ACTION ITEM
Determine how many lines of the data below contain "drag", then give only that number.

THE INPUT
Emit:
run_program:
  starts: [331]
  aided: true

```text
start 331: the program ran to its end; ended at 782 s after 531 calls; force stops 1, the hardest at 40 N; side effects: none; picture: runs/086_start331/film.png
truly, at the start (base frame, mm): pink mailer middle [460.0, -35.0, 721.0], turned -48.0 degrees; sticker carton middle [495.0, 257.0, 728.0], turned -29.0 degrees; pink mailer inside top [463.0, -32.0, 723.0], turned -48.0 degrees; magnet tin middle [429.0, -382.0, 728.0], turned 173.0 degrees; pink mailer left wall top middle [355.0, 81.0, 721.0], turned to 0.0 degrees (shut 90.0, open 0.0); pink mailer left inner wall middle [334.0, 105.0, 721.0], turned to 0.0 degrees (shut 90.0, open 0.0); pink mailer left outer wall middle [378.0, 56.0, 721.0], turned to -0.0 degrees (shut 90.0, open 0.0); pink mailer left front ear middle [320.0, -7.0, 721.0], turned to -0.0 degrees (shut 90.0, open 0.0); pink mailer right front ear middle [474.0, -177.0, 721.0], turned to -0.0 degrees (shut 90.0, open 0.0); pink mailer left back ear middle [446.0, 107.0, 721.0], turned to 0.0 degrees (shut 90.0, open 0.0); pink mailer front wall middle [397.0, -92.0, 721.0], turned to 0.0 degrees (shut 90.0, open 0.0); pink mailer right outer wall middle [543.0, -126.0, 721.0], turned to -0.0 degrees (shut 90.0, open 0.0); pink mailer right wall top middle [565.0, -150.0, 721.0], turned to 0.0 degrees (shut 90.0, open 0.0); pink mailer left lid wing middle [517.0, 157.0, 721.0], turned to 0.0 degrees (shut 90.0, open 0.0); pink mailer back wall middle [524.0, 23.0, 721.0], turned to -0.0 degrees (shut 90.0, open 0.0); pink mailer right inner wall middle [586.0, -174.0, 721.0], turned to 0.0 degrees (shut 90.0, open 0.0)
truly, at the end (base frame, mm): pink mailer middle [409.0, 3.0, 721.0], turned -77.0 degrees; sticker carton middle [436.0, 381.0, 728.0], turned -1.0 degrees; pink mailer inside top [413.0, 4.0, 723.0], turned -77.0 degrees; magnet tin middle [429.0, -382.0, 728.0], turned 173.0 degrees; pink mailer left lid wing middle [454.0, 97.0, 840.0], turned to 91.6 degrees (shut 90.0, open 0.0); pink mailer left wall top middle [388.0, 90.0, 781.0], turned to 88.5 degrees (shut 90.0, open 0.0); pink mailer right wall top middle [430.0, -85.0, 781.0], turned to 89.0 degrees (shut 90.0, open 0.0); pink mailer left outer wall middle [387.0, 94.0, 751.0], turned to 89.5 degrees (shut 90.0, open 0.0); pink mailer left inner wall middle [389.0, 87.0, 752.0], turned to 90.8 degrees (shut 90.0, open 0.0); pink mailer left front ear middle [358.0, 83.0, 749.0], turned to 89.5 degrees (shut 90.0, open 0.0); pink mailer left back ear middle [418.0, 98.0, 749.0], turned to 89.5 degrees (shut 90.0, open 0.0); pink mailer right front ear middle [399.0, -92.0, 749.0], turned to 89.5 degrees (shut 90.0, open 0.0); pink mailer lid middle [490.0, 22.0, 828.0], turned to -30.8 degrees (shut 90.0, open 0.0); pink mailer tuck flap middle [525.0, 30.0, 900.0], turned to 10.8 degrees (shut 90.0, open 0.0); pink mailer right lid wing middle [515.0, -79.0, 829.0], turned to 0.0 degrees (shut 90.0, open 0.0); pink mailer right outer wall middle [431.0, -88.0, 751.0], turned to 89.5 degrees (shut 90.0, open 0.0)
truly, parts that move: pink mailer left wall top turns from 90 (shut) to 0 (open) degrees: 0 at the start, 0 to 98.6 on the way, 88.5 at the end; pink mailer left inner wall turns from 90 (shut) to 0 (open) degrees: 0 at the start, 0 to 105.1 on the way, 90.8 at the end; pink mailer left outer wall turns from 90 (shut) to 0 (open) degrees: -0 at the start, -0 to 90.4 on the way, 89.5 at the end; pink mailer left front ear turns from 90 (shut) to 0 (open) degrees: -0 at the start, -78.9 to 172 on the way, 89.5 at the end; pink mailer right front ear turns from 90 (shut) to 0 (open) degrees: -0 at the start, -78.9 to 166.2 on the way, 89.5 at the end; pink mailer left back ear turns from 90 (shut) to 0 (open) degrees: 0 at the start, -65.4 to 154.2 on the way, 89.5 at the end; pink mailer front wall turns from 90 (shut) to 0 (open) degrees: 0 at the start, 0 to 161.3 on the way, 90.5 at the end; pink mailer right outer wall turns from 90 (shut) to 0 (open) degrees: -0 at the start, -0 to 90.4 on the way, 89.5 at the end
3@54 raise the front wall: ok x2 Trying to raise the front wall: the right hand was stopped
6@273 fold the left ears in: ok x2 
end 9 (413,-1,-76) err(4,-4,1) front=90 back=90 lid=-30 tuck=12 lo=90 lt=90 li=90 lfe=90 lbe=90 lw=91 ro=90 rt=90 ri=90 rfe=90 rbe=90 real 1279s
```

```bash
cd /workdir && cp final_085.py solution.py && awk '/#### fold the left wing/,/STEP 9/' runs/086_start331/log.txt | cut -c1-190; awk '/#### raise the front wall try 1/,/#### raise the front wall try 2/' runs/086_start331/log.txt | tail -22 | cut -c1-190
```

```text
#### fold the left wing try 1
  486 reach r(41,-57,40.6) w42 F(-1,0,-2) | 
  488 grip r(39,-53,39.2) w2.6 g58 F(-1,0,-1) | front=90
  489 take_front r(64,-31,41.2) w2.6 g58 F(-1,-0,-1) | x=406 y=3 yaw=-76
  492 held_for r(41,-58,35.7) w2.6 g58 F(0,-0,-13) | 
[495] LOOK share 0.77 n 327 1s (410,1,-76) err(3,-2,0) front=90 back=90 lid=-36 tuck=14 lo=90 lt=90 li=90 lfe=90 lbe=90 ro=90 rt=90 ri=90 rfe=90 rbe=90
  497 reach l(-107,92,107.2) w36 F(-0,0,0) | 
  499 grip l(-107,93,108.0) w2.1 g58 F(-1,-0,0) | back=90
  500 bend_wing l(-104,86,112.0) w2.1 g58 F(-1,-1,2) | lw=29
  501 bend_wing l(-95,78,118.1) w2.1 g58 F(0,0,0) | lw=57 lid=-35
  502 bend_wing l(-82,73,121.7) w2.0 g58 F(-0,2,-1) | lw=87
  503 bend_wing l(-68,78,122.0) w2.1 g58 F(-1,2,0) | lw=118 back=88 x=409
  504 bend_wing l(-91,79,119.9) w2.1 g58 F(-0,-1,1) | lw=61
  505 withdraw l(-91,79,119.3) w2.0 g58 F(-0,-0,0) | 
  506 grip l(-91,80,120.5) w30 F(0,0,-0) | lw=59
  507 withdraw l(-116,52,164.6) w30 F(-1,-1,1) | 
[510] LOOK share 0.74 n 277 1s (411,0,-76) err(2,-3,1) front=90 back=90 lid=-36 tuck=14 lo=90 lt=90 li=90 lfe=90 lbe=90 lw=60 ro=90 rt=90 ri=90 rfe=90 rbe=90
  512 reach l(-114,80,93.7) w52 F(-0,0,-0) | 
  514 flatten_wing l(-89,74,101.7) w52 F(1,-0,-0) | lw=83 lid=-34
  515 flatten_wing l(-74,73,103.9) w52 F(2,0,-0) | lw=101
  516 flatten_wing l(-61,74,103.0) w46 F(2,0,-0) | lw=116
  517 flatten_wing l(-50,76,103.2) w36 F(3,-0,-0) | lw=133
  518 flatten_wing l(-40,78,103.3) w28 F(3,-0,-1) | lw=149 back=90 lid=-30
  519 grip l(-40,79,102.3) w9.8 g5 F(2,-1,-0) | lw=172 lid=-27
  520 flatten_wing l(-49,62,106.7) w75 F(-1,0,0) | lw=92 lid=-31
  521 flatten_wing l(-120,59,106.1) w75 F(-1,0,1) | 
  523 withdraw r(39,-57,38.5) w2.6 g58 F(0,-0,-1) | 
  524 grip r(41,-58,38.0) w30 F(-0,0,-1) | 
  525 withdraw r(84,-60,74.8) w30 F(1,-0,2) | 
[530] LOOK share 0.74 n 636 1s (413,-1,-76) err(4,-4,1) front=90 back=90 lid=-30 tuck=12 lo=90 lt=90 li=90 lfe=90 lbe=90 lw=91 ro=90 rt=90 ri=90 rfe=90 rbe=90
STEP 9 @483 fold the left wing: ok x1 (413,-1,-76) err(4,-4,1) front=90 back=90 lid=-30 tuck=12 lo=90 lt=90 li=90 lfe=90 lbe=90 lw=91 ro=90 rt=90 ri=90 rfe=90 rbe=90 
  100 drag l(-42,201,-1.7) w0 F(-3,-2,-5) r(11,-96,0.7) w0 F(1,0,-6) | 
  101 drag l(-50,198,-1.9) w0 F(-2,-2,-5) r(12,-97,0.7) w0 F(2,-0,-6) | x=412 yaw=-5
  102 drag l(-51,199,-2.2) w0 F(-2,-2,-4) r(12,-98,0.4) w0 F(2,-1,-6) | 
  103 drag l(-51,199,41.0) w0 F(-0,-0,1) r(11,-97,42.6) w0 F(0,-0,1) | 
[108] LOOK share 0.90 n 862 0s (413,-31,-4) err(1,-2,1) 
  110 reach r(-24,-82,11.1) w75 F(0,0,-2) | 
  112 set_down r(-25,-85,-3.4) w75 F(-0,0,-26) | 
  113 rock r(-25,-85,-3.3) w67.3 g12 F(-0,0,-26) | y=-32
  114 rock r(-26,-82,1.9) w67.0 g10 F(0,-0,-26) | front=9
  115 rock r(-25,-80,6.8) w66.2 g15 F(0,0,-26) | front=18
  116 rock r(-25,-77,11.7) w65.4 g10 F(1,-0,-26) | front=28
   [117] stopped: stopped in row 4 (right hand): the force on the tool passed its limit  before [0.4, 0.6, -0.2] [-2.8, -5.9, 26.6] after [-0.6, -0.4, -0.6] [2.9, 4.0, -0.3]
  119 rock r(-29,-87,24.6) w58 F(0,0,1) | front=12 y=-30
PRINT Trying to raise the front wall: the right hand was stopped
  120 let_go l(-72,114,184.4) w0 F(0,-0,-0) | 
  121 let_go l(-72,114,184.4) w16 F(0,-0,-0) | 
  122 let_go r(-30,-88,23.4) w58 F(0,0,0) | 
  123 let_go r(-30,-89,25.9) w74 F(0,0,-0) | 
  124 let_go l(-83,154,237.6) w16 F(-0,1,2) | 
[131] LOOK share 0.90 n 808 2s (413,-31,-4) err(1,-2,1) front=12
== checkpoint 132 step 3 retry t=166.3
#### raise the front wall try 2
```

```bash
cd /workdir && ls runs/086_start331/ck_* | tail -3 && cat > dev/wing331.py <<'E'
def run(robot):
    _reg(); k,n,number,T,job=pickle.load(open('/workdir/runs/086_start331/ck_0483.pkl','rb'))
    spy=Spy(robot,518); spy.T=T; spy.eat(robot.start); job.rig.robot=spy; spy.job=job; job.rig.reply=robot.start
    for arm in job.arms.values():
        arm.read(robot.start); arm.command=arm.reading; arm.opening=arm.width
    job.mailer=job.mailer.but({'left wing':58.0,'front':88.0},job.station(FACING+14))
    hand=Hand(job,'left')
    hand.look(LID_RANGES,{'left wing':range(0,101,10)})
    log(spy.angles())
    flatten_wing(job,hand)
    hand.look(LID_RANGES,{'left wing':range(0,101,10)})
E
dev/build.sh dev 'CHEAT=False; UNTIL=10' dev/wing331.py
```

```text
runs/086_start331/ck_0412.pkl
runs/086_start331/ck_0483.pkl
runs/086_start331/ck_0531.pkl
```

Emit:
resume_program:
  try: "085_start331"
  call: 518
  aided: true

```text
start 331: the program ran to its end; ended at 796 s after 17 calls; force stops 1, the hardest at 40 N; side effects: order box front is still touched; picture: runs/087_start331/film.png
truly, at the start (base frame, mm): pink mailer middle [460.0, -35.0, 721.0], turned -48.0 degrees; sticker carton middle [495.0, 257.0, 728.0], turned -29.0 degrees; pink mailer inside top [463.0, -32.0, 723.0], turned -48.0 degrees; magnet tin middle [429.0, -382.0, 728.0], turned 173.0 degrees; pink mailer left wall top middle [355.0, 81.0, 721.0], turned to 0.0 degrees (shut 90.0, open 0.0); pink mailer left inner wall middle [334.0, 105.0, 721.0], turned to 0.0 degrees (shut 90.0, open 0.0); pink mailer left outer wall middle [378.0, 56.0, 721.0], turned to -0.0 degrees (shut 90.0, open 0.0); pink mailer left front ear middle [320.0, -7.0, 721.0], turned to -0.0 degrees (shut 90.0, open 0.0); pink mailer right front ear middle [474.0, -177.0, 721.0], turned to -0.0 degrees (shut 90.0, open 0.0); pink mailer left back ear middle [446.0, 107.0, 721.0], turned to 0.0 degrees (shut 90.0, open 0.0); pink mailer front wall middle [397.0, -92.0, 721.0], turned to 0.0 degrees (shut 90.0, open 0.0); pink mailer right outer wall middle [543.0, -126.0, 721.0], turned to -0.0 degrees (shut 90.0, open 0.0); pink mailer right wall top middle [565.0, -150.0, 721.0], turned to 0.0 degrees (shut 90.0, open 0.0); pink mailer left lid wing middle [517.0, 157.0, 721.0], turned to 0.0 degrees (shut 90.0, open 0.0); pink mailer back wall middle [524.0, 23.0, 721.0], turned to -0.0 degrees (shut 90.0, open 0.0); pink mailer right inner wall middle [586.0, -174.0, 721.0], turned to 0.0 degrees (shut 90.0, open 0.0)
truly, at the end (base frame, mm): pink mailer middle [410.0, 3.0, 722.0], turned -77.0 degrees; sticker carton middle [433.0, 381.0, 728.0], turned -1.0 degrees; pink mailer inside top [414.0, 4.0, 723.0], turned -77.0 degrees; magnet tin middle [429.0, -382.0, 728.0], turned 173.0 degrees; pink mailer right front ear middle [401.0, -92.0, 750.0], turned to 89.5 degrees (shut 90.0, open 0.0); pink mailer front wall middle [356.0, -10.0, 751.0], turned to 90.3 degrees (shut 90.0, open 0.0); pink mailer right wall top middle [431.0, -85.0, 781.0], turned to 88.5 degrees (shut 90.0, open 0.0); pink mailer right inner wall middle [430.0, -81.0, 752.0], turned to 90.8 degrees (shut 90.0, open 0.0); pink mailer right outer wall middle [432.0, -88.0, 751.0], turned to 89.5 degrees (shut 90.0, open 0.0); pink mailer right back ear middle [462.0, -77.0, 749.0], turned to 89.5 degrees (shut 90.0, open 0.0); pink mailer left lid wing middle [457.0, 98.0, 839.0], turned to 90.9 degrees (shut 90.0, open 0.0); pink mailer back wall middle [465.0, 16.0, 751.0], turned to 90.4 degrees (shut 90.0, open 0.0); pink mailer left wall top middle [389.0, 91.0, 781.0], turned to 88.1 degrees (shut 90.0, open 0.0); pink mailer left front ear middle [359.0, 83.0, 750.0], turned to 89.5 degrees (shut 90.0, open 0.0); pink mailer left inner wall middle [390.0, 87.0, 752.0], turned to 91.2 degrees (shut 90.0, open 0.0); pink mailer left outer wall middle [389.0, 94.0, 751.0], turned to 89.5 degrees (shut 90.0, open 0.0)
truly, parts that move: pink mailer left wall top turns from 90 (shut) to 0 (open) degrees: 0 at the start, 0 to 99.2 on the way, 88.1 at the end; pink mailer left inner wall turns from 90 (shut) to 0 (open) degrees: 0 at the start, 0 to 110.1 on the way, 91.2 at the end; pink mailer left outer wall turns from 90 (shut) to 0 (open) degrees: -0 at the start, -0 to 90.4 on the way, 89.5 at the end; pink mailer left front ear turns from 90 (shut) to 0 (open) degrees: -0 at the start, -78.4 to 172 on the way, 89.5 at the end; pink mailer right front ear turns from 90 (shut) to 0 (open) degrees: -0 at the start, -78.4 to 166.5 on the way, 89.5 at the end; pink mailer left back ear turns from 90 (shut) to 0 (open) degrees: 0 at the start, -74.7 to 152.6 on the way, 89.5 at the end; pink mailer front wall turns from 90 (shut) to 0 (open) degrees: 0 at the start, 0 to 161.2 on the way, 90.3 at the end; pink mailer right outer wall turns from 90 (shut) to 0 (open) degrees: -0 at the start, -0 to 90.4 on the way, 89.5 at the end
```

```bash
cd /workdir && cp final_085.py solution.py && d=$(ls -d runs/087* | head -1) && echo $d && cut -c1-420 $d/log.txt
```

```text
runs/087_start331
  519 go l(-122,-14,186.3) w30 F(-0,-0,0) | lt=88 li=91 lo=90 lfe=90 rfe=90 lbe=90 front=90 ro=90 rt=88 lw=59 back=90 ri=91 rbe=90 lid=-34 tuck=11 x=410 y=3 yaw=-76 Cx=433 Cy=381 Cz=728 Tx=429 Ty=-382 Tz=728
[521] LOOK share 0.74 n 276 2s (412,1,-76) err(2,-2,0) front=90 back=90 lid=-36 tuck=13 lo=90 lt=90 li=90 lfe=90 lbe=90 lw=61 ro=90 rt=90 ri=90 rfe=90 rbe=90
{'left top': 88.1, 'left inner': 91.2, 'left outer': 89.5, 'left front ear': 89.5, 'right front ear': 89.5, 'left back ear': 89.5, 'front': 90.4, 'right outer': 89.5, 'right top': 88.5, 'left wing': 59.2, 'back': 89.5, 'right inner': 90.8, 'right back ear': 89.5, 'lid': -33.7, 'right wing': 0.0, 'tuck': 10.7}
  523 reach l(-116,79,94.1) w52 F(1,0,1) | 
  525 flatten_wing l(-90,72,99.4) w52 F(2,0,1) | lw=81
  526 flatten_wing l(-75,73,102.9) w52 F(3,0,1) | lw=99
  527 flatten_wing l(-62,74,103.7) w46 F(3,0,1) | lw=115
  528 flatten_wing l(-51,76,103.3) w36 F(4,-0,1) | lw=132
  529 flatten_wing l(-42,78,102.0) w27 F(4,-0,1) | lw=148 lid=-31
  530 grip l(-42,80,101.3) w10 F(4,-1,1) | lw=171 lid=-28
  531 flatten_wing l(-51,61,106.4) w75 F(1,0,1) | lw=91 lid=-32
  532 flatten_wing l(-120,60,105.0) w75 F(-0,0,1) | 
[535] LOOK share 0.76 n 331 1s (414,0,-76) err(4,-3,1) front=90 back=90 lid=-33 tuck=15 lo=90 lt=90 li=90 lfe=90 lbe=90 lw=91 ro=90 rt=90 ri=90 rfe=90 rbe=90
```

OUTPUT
4